Après deux ans de travaux conjoints, les chefs de juridiction et les bâtonniers du ressort de la cour administrative d’appel de Paris (dont ceux des tribunaux administratifs de Paris et Montreuil, et du barreau du Val-de-Marne) ont officiellement signé, le 16 avril dernier, un texte destiné à harmoniser les pratiques du procès administratif.

Rendu public fin avril, le document d’une vingtaine de pages a pour ambition d’« inspirer les bonnes pratiques » aux avocats et aux magistrats pour « faciliter le travail de tous les acteurs du procès administratif » autour de trois moments clés de la procédure que sont l’instruction, les audiences et les référés urgence.

Il est toutefois précisé que le texte est totalement « dépourvu de portée contraignante ». Il agirait davantage comme une piqûre de rappel de toutes les bonnes pratiques.

Déployer tous les arguments dès la requête au moment de l’instruction

A commencer par celles relatives à l’instruction. Revenant sur la définition de la notion dans un premier temps, le document insiste sur l’importance pour les avocats « de développer, dès la requête, les différents moyens qui méritent d’être soulevés et de ne pas réserver certains arguments pour une étape ultérieure de la procédure ».

Côté magistrats, sur la mise au rôle, « il est souhaitable que la juridiction adresse une réponse expresse à cette demande », pointe le texte.

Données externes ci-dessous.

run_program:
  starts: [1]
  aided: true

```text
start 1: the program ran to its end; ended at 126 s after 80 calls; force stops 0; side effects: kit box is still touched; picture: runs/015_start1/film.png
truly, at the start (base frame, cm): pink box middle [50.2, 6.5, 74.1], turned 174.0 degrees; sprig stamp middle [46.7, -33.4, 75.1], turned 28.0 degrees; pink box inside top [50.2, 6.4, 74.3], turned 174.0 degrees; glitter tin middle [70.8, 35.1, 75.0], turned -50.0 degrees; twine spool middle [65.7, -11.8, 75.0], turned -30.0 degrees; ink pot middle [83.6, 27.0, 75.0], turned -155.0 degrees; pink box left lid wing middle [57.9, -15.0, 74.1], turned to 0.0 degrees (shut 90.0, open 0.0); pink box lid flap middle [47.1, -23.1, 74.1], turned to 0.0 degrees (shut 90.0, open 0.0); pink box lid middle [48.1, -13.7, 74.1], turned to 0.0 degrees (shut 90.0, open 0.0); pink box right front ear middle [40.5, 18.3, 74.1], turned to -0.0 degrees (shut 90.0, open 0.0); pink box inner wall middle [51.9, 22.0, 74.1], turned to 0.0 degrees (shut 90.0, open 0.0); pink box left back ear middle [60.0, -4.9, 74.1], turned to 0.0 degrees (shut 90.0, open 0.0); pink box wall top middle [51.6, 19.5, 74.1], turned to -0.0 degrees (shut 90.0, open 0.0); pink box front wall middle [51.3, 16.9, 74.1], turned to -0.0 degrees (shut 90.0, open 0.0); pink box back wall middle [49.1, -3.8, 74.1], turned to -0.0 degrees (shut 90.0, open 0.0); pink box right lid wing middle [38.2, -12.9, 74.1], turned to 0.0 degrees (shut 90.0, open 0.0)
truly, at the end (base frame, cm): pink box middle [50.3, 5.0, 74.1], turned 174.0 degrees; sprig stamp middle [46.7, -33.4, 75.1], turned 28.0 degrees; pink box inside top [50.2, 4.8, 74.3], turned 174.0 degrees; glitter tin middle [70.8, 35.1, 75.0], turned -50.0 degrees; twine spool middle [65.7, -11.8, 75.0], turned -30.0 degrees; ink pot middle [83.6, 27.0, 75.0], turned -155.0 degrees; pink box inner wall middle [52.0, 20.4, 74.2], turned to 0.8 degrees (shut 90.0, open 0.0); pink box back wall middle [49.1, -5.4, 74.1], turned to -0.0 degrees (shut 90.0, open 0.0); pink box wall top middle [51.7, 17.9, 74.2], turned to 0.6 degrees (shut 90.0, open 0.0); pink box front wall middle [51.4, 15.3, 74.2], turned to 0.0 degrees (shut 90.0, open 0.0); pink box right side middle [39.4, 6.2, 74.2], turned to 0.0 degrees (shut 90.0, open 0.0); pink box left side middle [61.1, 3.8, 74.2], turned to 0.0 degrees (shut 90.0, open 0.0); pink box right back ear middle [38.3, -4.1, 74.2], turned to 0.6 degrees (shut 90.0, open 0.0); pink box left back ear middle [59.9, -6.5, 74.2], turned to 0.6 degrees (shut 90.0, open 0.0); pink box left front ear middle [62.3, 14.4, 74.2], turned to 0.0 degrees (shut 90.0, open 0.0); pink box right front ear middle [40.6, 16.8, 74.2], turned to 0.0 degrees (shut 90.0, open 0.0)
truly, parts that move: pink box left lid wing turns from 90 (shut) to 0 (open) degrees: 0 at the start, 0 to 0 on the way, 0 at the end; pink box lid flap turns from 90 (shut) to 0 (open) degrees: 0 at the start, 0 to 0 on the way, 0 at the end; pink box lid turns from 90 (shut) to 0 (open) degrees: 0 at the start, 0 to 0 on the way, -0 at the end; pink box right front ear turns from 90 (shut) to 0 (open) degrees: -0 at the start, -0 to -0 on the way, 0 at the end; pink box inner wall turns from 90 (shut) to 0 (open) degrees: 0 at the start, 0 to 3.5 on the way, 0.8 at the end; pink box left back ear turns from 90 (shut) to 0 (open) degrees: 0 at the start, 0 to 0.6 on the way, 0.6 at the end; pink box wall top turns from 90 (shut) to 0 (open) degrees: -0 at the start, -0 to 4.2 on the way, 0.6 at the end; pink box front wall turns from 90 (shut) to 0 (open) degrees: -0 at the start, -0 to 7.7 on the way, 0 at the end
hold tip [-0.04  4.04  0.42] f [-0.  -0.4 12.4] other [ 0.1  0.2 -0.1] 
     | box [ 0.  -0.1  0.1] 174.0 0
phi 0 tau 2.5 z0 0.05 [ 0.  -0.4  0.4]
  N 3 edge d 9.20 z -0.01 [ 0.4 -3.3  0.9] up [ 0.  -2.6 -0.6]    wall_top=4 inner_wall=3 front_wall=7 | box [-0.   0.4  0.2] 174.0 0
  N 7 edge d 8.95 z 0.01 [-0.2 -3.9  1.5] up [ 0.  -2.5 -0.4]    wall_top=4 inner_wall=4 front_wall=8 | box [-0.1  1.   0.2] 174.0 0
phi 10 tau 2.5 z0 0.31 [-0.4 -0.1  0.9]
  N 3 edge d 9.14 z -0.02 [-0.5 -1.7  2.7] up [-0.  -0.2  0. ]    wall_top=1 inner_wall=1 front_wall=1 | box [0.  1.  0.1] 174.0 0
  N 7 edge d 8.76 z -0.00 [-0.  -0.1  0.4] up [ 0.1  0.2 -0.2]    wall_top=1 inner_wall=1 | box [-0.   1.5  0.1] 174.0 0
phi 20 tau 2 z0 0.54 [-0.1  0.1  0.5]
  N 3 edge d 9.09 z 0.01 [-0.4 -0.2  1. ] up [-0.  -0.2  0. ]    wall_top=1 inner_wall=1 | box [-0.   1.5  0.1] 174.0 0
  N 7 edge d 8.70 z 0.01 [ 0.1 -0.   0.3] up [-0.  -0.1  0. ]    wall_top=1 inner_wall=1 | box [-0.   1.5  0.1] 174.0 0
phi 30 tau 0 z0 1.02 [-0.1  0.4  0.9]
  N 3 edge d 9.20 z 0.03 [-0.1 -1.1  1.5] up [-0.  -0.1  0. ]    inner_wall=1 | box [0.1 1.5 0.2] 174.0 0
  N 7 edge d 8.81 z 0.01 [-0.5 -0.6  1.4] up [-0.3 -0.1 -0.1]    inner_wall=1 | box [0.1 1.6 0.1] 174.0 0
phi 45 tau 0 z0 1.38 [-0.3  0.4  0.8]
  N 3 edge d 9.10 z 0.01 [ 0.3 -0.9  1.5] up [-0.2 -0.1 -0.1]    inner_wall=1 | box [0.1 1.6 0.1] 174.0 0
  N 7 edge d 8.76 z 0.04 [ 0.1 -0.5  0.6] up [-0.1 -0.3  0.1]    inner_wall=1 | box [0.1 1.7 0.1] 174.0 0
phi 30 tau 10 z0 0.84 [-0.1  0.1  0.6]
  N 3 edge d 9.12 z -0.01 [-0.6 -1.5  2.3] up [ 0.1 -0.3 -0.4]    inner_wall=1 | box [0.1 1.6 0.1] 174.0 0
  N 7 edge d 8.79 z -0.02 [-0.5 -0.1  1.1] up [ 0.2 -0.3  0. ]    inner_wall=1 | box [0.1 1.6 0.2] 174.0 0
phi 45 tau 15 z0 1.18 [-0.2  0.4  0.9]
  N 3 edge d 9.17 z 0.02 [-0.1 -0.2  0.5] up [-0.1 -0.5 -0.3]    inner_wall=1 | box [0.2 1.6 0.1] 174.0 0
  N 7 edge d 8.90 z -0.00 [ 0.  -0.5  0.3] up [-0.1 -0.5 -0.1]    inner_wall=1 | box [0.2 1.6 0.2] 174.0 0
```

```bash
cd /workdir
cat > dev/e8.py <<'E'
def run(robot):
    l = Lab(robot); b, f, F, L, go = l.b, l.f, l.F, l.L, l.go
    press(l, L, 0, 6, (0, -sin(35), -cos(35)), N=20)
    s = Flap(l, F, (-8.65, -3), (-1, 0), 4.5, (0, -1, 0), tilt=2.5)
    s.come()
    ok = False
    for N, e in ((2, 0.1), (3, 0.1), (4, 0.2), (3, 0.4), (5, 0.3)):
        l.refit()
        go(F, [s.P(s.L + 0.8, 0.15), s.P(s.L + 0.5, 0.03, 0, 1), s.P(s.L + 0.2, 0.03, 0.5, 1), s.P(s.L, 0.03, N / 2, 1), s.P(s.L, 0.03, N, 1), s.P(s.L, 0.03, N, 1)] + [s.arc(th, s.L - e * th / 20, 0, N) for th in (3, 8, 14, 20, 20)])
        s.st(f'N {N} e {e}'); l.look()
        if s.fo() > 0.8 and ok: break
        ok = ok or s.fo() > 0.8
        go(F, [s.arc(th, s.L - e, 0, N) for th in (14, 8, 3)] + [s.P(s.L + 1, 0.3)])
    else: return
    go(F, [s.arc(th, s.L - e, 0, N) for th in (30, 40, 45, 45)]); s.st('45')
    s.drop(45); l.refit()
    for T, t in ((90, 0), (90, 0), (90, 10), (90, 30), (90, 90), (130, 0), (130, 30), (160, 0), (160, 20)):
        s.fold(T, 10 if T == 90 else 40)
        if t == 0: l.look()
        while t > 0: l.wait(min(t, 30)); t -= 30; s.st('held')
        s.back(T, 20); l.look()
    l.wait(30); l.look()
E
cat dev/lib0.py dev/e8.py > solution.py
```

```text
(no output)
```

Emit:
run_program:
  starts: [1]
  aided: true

Et de compléter : « L’indication d’une date prévisionnelle ou d’une période prévisionnelle d’audiencement permet, en réponse, d’augmenter la visibilité pour les parties. »

Audience : l’importance de convoquer à des horaires précis

Pour ce qui est de l’audience, le document revient sur la nécessité de « séquencer » les rôles et de convoquer à des horaires précis, ce qui permet de réduire le temps d’attente des parties et de leurs avocats avant l’appel de leur affaire.

L’indication par le président des points sur lesquels des précisions sont attendues « en prenant garde à ce que cela n’apparaisse pas comme un préjugement de l’affaire », est également qualifié de bonne pratique pour le déroulé de l’audience.

Il est recommandé aux parties souhaitant saisir la formation de jugement d’une note en délibéré de le faire le plus rapidement possible après l’audience, dans un délai n’excédant pas 48 heures, « pour une pleine utilité de cette note ».

S’assurer de la recevabilité d’une requête en référé

Pour ce qui est du référé urgent, les bonnes pratiques (plus nombreuses) concernent davantage les avocats. Ces derniers sont encouragés à mettre en évidence sur la première page de la requête en référé le type de référé urgent choisi. « La mention d’une demande d’admission provisoire au bénéfice de l’aide juridictionnelle peut également être mentionnée en évidence en haut de la première page de la requête », notent les auteurs du document.

Sur la présentation des écritures pour démontrer l’urgence, le texte préconise de développer un paragraphe spécifique appuyé sur les pièces correspondantes. Pour le référé suspension, la production de l’accusé de réception de la requête au fond ou même de l’avis automatique de dépôt de la requête au fond est attendu.

L’avocat doit par ailleurs s’assurer de la recevabilité de sa requête introductive d’instance et y apporter « des éléments suffisants pour établir que la condition d’urgence ».

Autant de bonnes pratiques à mettre en œuvre, dans l’intérêt des praticiens du droit et des justiciables, dans l’objectif de renforcer leur confiance dans la justice administrative.

Le contenu de cette liste de bonnes pratiques sera réexaminé à chaque modification substantielle du Code de justice administrative ou des pratiques juridictionnelles, « afin de l’adapter aux besoins de la justice administrative, et à tout le moins tous les trois ans ».